# Prove that in any group, an element has the same order of its inverse

• Dec 3rd 2010, 10:05 AM
SunRiseAir
Prove that in any group, an element has the same order of its inverse
Am I on the right track?

This will be a proof by contradiction.

i. Assume $\displaystyle a$ has order n. Therefore,
$\displaystyle a^n = e$
ii. Likewise, assume that $\displaystyle a^{-1}$ has order m, with m different from n. Say, $\displaystyle m < n$. Therefore,
$\displaystyle a^{-m} = e$
iii. Since $\displaystyle a^n = e$ and $\displaystyle a^{-m} = e$
$\displaystyle a^n = a^{-m}$

Multiply both sides by $\displaystyle a^{-m}$ on the right. Then,

$\displaystyle a^n a^{-m} = a^{-m} a^{-m}$

By laws of exponents,

$\displaystyle a^{n-m}= (a^{-m})(a^{-m})$

By the definition of order, on the right we have that
$\displaystyle (a^{-m}) (a^{-m}) = e$
So then we have,

$\displaystyle a^{n-m}= e$
iv. Since $\displaystyle m < n$, as defined at step ii., it follows that
$\displaystyle n - m < n$
v. But the result of iv. contradicts the claim that a has order n, since by definition this means that n is the least positive integer such that $\displaystyle a^n = e$ holds.

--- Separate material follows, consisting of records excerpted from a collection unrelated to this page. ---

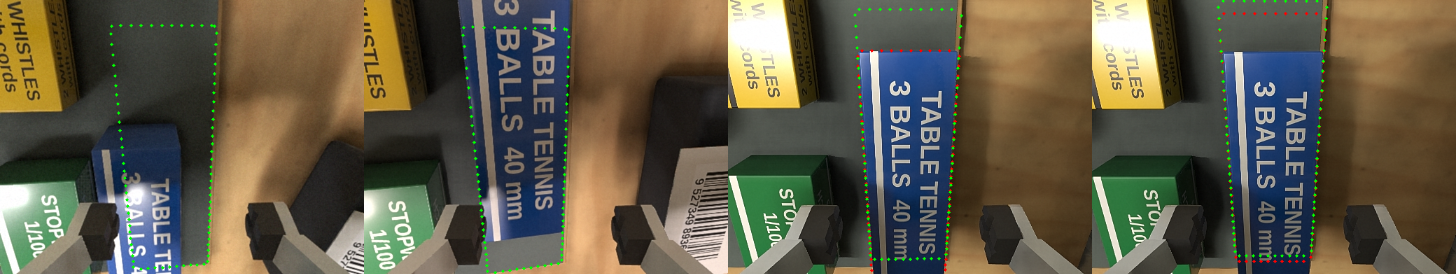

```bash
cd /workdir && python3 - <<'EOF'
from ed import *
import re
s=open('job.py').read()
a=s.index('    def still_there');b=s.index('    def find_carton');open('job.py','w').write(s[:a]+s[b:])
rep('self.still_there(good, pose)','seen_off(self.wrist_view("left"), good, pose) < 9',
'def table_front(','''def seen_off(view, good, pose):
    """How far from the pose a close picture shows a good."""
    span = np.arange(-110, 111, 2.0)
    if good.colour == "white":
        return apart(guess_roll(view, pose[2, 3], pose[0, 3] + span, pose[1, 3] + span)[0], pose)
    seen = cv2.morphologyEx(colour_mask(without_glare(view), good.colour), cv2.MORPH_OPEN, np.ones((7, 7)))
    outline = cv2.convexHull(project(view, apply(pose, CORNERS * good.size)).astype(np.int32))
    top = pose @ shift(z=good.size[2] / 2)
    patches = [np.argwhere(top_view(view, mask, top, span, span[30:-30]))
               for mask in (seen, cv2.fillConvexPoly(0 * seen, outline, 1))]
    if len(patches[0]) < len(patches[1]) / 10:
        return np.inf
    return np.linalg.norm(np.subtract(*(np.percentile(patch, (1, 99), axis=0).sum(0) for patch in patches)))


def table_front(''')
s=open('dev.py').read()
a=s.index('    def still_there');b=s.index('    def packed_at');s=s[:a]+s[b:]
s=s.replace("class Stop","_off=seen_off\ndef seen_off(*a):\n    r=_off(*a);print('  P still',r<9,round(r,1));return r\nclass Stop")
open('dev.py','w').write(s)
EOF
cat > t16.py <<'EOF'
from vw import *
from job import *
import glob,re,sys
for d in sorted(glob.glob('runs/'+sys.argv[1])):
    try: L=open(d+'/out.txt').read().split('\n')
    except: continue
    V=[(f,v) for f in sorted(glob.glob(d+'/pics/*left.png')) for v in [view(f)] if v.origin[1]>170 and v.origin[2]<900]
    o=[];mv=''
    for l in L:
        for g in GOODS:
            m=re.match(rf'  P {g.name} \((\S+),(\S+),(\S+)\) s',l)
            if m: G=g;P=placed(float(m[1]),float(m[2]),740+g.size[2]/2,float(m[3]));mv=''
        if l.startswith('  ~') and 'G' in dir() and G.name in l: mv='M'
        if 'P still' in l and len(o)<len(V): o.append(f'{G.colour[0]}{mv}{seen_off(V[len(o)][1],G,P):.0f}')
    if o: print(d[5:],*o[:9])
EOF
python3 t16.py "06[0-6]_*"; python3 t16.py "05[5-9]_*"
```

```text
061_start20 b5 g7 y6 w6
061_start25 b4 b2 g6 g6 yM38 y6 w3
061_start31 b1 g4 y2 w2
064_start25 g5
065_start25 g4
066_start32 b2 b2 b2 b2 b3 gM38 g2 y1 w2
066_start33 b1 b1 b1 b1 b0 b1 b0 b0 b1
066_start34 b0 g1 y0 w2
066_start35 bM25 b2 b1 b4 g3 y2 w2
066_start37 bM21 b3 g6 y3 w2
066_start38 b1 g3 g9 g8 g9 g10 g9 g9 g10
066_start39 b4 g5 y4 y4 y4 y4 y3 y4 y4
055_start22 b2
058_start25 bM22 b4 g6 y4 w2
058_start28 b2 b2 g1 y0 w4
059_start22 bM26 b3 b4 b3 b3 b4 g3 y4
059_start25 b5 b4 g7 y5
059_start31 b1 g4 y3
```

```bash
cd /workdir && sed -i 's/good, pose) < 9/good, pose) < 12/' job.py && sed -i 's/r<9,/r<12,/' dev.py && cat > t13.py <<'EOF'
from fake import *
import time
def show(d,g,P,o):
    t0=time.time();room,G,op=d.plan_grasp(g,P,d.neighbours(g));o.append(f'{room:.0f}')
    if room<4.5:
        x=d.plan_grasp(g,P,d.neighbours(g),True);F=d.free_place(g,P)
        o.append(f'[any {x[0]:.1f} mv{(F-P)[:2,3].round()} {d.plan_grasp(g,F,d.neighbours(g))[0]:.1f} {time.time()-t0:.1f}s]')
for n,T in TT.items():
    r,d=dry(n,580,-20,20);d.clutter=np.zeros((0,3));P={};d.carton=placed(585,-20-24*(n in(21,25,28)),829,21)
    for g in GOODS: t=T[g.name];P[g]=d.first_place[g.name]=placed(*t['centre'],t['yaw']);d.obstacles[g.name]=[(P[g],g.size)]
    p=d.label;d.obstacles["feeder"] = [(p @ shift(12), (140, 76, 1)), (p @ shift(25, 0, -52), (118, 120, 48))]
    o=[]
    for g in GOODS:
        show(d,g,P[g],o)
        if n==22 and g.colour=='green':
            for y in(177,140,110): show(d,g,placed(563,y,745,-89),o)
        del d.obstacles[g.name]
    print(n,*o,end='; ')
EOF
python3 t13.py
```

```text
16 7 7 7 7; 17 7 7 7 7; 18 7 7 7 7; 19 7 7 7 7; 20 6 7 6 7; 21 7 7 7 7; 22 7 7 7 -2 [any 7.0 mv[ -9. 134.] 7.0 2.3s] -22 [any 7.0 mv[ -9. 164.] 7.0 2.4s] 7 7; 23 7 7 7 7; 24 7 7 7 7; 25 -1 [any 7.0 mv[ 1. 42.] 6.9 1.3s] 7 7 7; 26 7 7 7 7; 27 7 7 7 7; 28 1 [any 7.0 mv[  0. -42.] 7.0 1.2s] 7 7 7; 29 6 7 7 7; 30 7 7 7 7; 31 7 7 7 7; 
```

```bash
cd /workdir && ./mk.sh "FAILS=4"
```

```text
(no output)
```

vi. Therefore an element has the same order of its inverse.

Thanks for anyone who helps! (Itwasntme)
• Dec 3rd 2010, 10:42 AM
emakarov
Formally, you also need to consider the case when m > n, but I agree with your proof so far.

It may be easier to just note that $\displaystyle (a^n)^{-1}=a^{-n}$ for all integer n. Therefore, $\displaystyle a^n=e$ iff $\displaystyle a^{-n}=e$. So, $\displaystyle \{n\in\mathbb{Z}\mid a^n=e\}=\{n\in\mathbb{Z}\mid (a^{-1})^n=e\}$. From here the claim follows.